Hurricane-Katrina
NASA Goddard Space Flight Center / Hurricane Katrina shortly after landfall

July 30, 2020; National Education Resource Center

Hurricane season, one predicted to be severe, has begun. In “normal” times. we know the havoc a storm can cause. With a pandemic ravaging our nation, hurricanes add just one more thing to worry about. But that is not to say we cannot learn from these storms: indeed, they have important lessons to teach us about racial inequity and how to avoid repeating past errors.

As communities shift to face storm clouds, in a recent paper published by the National Education Research Center, Kristen Buras of Georgia State University warns that as we prepare we urgently need to learn from our past.

Using Hurricane Katrina as a model, Buras suggests that nearly every natural disaster impacts communities of color the hardest and that recovery efforts leave them further behind. From her study, Buras shows how systemic racism is built into public policies.

We have of course, seen the same in the pandemic’s health and economic impacts. Buras points out that even how we see those numbers reflects our inability to recognize the inherent inequity of our nation.

As Buras observes, “those statistics are portrayed as a radical deviation from the norm.” But the larger question is why we as a nation do not express similar dismay when unemployment rates even higher than those experienced during COVID-19 are regularly experienced by Black communities in New Orleans and other cities.
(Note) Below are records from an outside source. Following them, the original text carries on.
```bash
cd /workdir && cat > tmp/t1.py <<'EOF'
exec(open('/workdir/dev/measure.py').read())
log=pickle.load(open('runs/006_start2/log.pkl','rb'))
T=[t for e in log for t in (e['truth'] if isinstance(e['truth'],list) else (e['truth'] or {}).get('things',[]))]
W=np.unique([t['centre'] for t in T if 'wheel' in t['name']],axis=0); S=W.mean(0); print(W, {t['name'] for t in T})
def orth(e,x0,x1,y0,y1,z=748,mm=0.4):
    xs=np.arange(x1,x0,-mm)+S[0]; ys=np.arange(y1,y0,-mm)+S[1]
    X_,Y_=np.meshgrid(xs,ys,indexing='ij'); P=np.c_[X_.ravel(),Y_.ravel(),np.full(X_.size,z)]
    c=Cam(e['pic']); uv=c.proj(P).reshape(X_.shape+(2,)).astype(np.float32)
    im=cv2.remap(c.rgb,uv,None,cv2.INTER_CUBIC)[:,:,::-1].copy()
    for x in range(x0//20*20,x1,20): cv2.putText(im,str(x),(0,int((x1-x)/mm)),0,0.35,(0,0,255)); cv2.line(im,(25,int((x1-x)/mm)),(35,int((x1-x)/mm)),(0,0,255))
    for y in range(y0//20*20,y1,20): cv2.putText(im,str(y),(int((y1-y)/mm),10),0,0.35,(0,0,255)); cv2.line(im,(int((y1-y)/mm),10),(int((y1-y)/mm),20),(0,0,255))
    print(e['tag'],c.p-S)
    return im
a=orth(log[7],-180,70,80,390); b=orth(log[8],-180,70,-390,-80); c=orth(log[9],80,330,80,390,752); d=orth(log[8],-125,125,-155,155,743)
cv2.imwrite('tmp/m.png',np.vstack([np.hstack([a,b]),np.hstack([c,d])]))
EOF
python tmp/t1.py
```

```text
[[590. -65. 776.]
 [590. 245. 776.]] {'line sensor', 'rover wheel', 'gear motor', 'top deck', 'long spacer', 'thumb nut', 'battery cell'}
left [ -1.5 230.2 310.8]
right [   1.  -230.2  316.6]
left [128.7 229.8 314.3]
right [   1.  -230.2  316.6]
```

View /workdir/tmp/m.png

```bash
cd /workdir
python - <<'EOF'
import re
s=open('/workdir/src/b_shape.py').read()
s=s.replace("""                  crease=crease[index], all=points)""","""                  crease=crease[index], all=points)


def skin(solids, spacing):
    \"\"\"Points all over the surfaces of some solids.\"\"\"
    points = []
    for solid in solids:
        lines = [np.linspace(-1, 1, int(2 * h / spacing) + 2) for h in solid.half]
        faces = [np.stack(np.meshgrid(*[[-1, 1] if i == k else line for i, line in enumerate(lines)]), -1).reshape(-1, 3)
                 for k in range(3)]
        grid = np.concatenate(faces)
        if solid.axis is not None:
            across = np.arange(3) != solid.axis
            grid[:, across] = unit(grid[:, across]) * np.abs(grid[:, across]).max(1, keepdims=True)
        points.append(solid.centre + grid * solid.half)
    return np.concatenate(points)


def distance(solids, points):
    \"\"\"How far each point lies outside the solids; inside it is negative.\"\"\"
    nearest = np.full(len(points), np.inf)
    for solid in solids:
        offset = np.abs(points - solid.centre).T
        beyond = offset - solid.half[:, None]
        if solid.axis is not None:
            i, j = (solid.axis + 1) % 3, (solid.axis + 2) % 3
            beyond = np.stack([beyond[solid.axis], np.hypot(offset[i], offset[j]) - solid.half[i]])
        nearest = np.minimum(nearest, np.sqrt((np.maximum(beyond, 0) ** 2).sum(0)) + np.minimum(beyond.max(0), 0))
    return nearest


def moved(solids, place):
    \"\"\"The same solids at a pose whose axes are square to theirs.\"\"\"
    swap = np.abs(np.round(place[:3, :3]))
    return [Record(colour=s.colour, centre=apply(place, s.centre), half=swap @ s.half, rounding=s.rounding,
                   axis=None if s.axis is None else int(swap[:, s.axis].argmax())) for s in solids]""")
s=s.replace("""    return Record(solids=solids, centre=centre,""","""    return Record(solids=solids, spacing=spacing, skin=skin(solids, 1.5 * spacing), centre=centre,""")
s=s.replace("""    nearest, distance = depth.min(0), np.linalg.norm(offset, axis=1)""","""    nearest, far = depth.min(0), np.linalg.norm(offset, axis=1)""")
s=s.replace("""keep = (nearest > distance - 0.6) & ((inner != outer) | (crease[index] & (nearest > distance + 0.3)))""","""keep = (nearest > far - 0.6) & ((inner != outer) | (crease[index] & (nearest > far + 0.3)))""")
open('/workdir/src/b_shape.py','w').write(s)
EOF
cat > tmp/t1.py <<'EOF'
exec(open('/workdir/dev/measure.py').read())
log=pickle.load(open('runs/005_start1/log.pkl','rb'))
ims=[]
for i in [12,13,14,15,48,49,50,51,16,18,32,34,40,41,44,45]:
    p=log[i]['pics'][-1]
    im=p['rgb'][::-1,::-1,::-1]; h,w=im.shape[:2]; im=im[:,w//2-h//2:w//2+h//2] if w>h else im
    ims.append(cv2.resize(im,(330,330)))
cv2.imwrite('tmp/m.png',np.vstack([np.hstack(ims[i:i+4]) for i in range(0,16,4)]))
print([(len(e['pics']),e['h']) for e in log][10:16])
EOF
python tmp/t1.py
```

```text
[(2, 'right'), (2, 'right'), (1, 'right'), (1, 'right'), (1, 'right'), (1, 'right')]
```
Buras notes that, “the capacity to tolerate an unemployment rate exceeding 50 percent under “normal” conditions—so long as it only affects African Americans—speaks wholeheartedly to tolerance for racism.”

Buras reminds us too that the fact that Black and Brown neighborhoods were more vulnerable was not a surprise. As she details, “In 2001, journalist Mark Fischetti reported: New Orleans is a disaster waiting to happen…If a big, slow-moving hurricane crossed the Gulf of Mexico on the right track, it would drive a sea surge that would drown New Orleans under 20 feet of water…Scientists at Louisiana State University (LSU) who have modeled hundreds of possible storm tracks on advanced computers predict that more than 100,000 people could die.”

The impact on Black and Brown communities were a direct result of earlier decisions by city officials to place their neighborhoods in locations most at risk of flooding. When the storm neared, public officials did not consider the differential rates of private car ownership that left Black residents stranded in the rising flood waters. Even the lack of urgency in the rescue efforts when the waters receded left thousands stranded demonstrating that to many in authority Black lives did not matter.

A similar pattern is reflected today in data today that show COVID-19 is not color blind and that the systemic inequities that have shaped the jobs people have, where they live, the quality of their health care, the effectiveness of their schools, and how they interact with the justice system have left them more vulnerable to the virus.

Death rates suffered by Black, Indigenous, and People of Color are higher than for whites. The economic burdens are greater on these communities as businesses shrink and jobs are lost. Even simple self-care actions like working from home and practicing social isolation are far more difficult in these communities. And, as was true with the Katrina death toll in New Orleans, more people of color have died from the virus. The health economic impact of the virus is amplified by the underlying racial disparity in income and wealth that has been well known but not addressed.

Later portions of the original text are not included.